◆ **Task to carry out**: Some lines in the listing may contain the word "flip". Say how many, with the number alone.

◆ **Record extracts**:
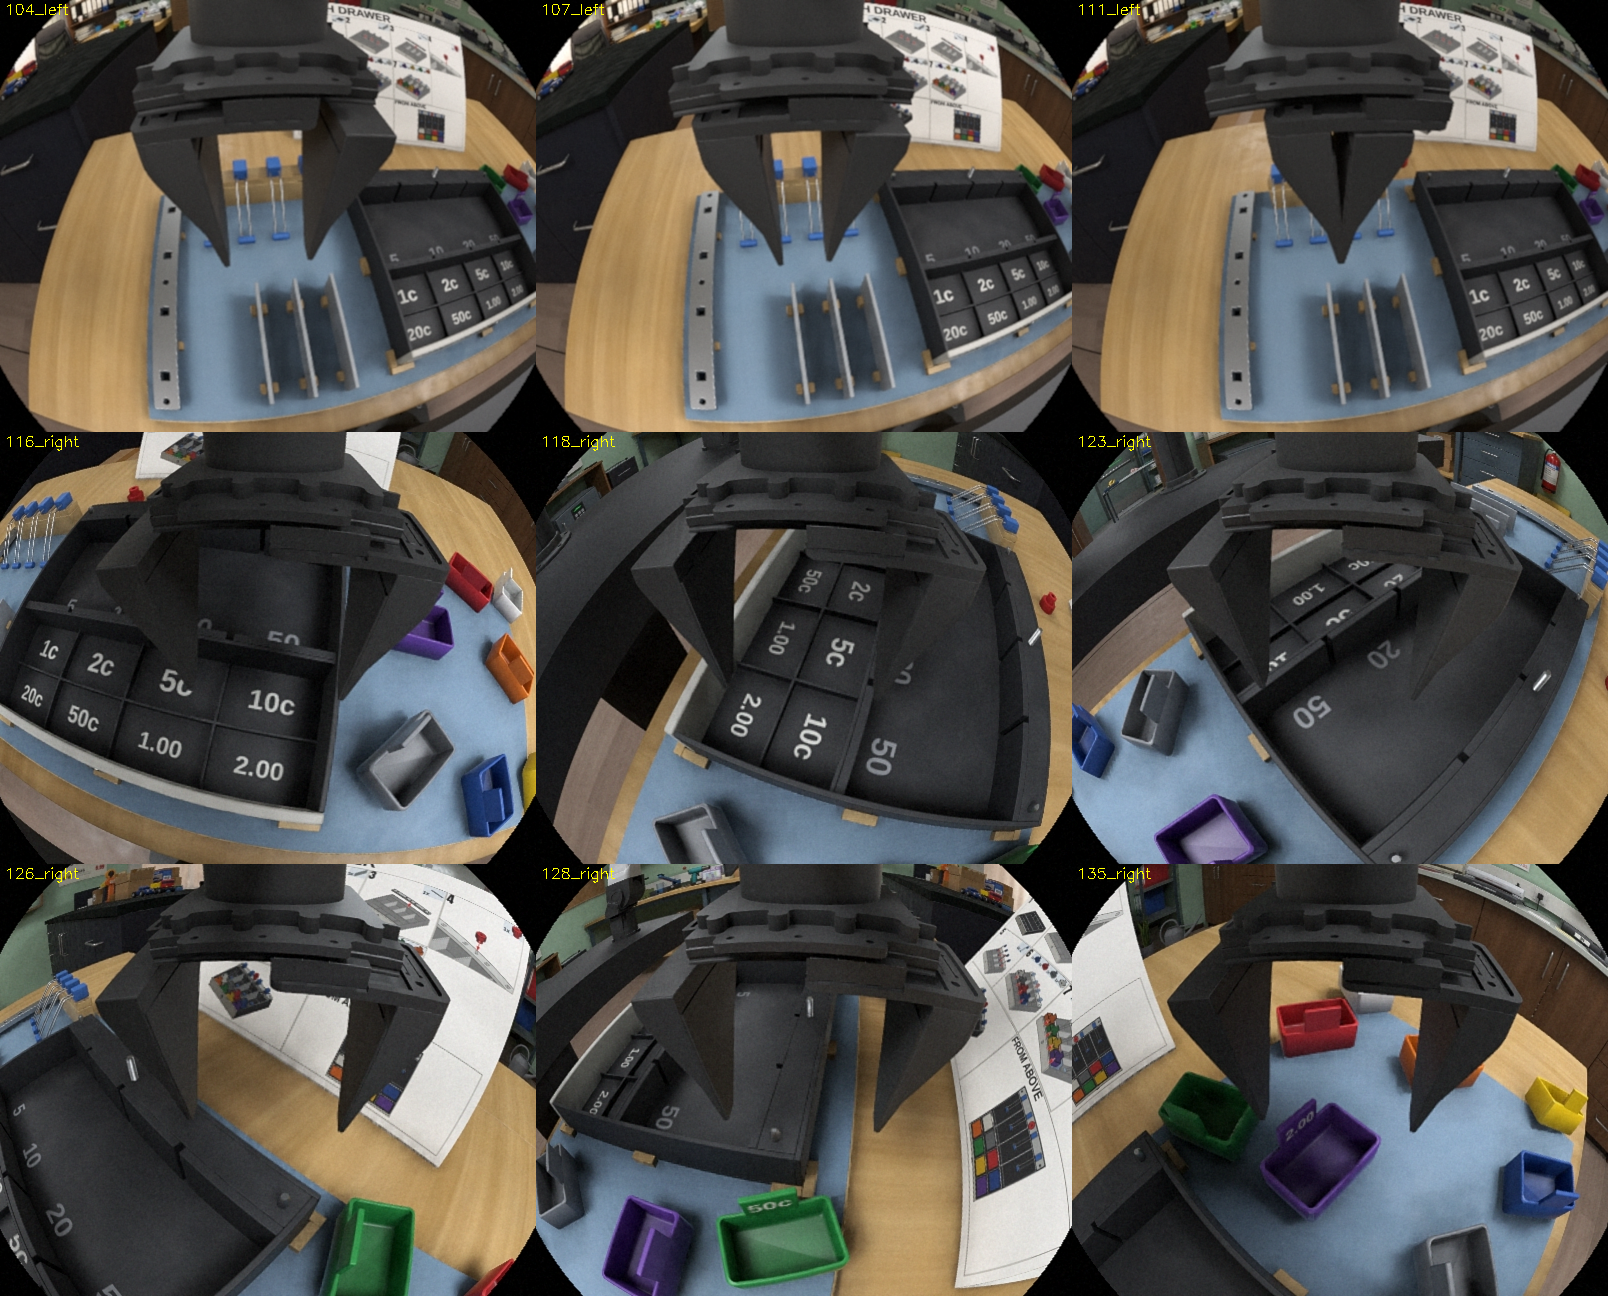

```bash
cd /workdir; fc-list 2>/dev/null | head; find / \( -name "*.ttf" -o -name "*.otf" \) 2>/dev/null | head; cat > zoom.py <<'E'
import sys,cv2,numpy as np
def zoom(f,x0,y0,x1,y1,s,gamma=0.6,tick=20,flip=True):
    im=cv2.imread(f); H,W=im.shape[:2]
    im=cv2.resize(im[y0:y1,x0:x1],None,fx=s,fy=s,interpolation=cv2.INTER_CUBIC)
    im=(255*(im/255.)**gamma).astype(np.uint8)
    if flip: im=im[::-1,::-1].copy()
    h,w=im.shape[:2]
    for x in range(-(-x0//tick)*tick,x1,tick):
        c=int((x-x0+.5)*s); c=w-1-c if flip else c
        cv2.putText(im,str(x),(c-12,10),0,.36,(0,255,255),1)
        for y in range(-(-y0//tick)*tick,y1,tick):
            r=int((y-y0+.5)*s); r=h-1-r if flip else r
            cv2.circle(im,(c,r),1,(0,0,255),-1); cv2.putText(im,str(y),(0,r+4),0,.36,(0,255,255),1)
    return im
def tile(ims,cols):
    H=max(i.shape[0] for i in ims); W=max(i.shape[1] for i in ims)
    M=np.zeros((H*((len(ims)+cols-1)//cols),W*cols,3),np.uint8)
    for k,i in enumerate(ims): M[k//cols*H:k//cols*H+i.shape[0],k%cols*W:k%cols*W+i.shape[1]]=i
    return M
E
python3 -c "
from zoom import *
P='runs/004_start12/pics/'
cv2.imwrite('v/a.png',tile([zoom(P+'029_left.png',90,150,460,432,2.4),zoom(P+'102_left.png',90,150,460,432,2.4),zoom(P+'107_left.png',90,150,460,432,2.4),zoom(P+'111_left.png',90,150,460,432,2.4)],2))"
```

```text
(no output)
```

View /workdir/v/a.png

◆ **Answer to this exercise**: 4